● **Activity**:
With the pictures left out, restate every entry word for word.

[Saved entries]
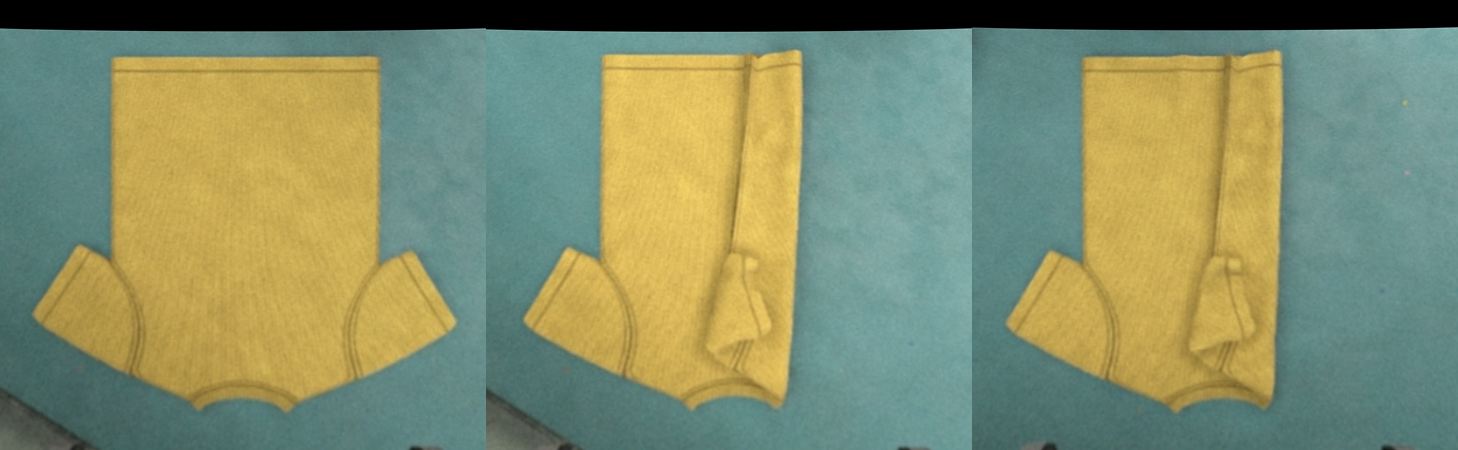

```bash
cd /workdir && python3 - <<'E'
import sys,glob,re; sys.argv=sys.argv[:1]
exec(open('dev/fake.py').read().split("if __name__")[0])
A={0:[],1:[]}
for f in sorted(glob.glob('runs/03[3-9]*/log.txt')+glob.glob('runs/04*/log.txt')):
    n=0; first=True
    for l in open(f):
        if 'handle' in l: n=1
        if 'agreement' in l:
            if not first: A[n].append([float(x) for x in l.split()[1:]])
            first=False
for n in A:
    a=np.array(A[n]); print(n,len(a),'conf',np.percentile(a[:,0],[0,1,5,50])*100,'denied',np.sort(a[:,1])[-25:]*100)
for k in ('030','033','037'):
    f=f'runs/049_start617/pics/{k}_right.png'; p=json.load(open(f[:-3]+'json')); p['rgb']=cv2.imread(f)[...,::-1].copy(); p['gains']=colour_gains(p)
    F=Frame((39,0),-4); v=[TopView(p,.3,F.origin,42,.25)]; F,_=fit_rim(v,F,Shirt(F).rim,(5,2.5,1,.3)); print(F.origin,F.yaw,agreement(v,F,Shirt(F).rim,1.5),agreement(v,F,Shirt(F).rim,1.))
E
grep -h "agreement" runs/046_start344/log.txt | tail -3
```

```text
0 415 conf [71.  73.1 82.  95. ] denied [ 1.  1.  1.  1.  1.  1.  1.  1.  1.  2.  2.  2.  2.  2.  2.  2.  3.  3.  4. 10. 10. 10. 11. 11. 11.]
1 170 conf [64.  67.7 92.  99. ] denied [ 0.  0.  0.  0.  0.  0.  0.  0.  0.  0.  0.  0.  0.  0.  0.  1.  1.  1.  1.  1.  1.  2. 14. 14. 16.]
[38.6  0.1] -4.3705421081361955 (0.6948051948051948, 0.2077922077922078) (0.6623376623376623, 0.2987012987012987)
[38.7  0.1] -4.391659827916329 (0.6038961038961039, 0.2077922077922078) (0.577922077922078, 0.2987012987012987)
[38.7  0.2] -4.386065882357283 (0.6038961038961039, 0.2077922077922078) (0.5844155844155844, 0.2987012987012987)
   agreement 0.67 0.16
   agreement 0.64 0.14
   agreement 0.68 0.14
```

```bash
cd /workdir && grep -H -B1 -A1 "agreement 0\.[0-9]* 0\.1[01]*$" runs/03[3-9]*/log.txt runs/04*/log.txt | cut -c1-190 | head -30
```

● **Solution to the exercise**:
```bash
cd /workdir && python3 - <<'E'
import sys,glob,re; sys.argv=sys.argv[:1]
exec(open('dev/fake.py').read().split("if __name__")[0])
A={0:[],1:[]}
for f in sorted(glob.glob('runs/03[3-9]*/log.txt')+glob.glob('runs/04*/log.txt')):
    n=0; first=True
    for l in open(f):
        if 'handle' in l: n=1
        if 'agreement' in l:
            if not first: A[n].append([float(x) for x in l.split()[1:]])
            first=False
for n in A:
    a=np.array(A[n]); print(n,len(a),'conf',np.percentile(a[:,0],[0,1,5,50])*100,'denied',np.sort(a[:,1])[-25:]*100)
for k in ('030','033','037'):
    f=f'runs/049_start617/pics/{k}_right.png'; p=json.load(open(f[:-3]+'json')); p['rgb']=cv2.imread(f)[...,::-1].copy(); p['gains']=colour_gains(p)
    F=Frame((39,0),-4); v=[TopView(p,.3,F.origin,42,.25)]; F,_=fit_rim(v,F,Shirt(F).rim,(5,2.5,1,.3)); print(F.origin,F.yaw,agreement(v,F,Shirt(F).rim,1.5),agreement(v,F,Shirt(F).rim,1.))
E
grep -h "agreement" runs/046_start344/log.txt | tail -3
```

```text
0 415 conf [71.  73.1 82.  95. ] denied [ 1.  1.  1.  1.  1.  1.  1.  1.  1.  2.  2.  2.  2.  2.  2.  2.  3.  3.  4. 10. 10. 10. 11. 11. 11.]
1 170 conf [64.  67.7 92.  99. ] denied [ 0.  0.  0.  0.  0.  0.  0.  0.  0.  0.  0.  0.  0.  0.  0.  1.  1.  1.  1.  1.  1.  2. 14. 14. 16.]
[38.6  0.1] -4.3705421081361955 (0.6948051948051948, 0.2077922077922078) (0.6623376623376623, 0.2987012987012987)
[38.7  0.1] -4.391659827916329 (0.6038961038961039, 0.2077922077922078) (0.577922077922078, 0.2987012987012987)
[38.7  0.2] -4.386065882357283 (0.6038961038961039, 0.2077922077922078) (0.5844155844155844, 0.2987012987012987)
   agreement 0.67 0.16
   agreement 0.64 0.14
   agreement 0.68 0.14
```

```bash
cd /workdir && grep -H -B1 -A1 "agreement 0\.[0-9]* 0\.1[01]*$" runs/03[3-9]*/log.txt runs/04*/log.txt | cut -c1-190 | head -30
```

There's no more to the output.